- Sire: Bull Lea
- Grandsire: Bull Dog
- Dam: Two Bob
- Damsire: The Porter
- Sex: Filly
- Foaled: 1946
- Country: USA
- Colour: Bay
- Breeder: Calumet Farm
- Owner: Calumet Farm
- Trainer: Horace A. Jones
- Record: 26 Starts: 15-6-3
- Earnings: $309,250

Major wins
- Princess Doreen Stakes (1949) Cleopatra Handicap (1949) Artful Stakes (1949) Arcadia Handicap (1949) Santa Margarita Handicap (1950) Vanity Handicap (1952) Hollywood Gold Cup (1952) Ramona Handicap (1952) San Mateo Handicap (1952) Children's Hospital Handicap (1950)

Awards
- American Champion Three-Year-Old Filly (tie) (1949) American Champion Older Female Horse (1950)

Honours
- U.S. Racing Hall of Fame (1982) #77 - Top 100 U.S. Racehorses of the 20th Century

= Two Lea =

American-bred Thoroughbred racehorse

Two Lea (1946-1973) was a champion American Thoroughbred racehorse who was the 1949 Champion Three-Year-Old Filly and 1950 Champion Older Female.

==Background==
Born at Calumet Farm in Lexington, Kentucky, her sire was Bull Lea whose progeny were already successful. Her dam was Two Bob, winner of the 1936 Kentucky Oaks.
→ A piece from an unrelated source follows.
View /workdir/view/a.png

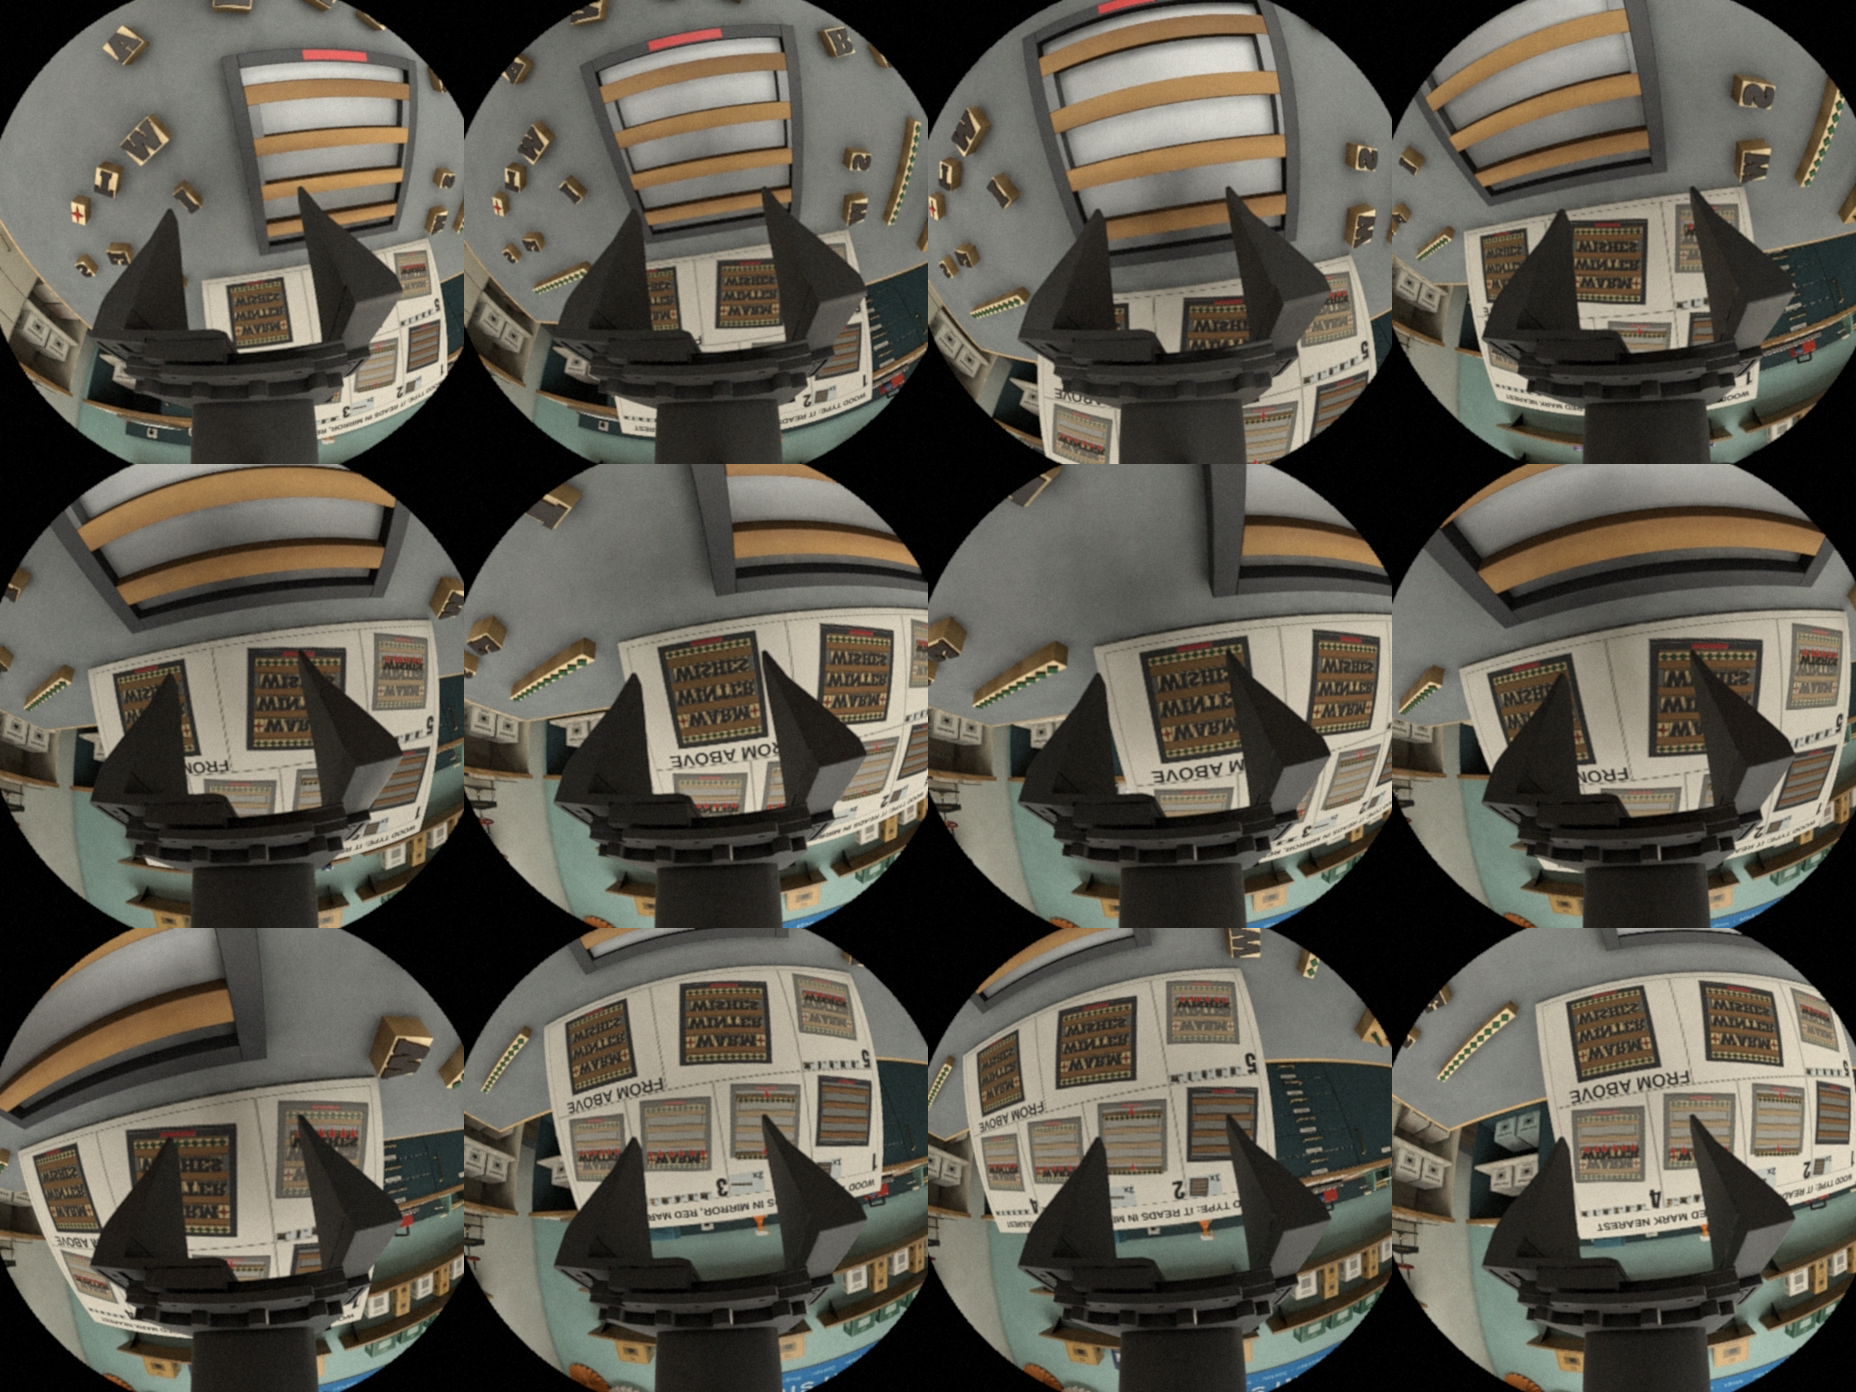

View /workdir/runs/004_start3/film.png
As a yearling Two Lea developed ringbone, a difficult condition which delayed her training and the start of her racing career.

==Racing career==
By the time Two Lea stepped on a track at two years of age, the 1948 season was almost over. In her first three tries, she won only her last, a race at Belmont Park, by four lengths.

At three, Two Lea started seven times, winning six of her races. Her only defeat came in the Modesty Stakes against older females; in that race, she carried ten pounds more than the winner. In the Cleopatra Stakes, Two Lea raced against another stablemate, Wistful, who was considered the East Coast's leading filly. Wistful had won the 1949 Kentucky Oaks, the Pimlico Oaks, and the Coaching Club American Oaks and was on her way to divisional honors. Two Lea beat her easing up. In her last three-year-old race, the Artful, she defeated But Why Not, the female champion of 1947. Here, Two Lea came close to equaling the world record for seven furlongs.

Two Lea shared the 1949 three-year-old female championship with Wistful, another Calumet horse, as the fillies tied in the Daily Racing Form poll.

At four, after two wins, she raced males. Ridden by Eddie Arcaro for the first and last time, she contested the Santa Anita Maturity with Ponder, winner of the previous year's Kentucky Derby. On the lead and with Ponder challenging, Arcaro not only did not urge her, he was easing her up. Two Lea held on to second place. Then came the Santa Anita Handicap which Two Lea did not win, but then neither did Citation nor Ponder. They all gave weight to a horse called Noor. Noor won, Citation placed, Two Lea showed, and Ponder came in fourth. At the end of the year, Two Lea was named the Champion Older Filly for 1950.

For the next year and a half, Two Lea did not race, once again enduring ringbone. The treatment was called a "pinfire," a "cure" which resulted in a large knob on her fetlock.

By the time she came back to the races in 1952, she was six years old. Two Lea started eleven times and won six times, five of those wins coming in stakes races. She beat Wistful again, giving her ten pounds, and then won the Hollywood Gold Cup against males. Her last races were at Bay Meadows Racetrack, where she won the San Mateo Handicap and the Children's Hospital Handicap under top weight. In her career, Two Lea finished unplaced only twice.

==Broodmare==
Two Lea was also successful as a broodmare. Among others, she gave birth to Tim Tam, a horse who came very close to winning the Triple Crown. Her son On-and-On won the Brooklyn Handicap, the Ohio Derby, the Tropical Park Handicap, and a number of other stakes.

Two Lea was 27 when she died in 1973. She is buried at Calumet Farm.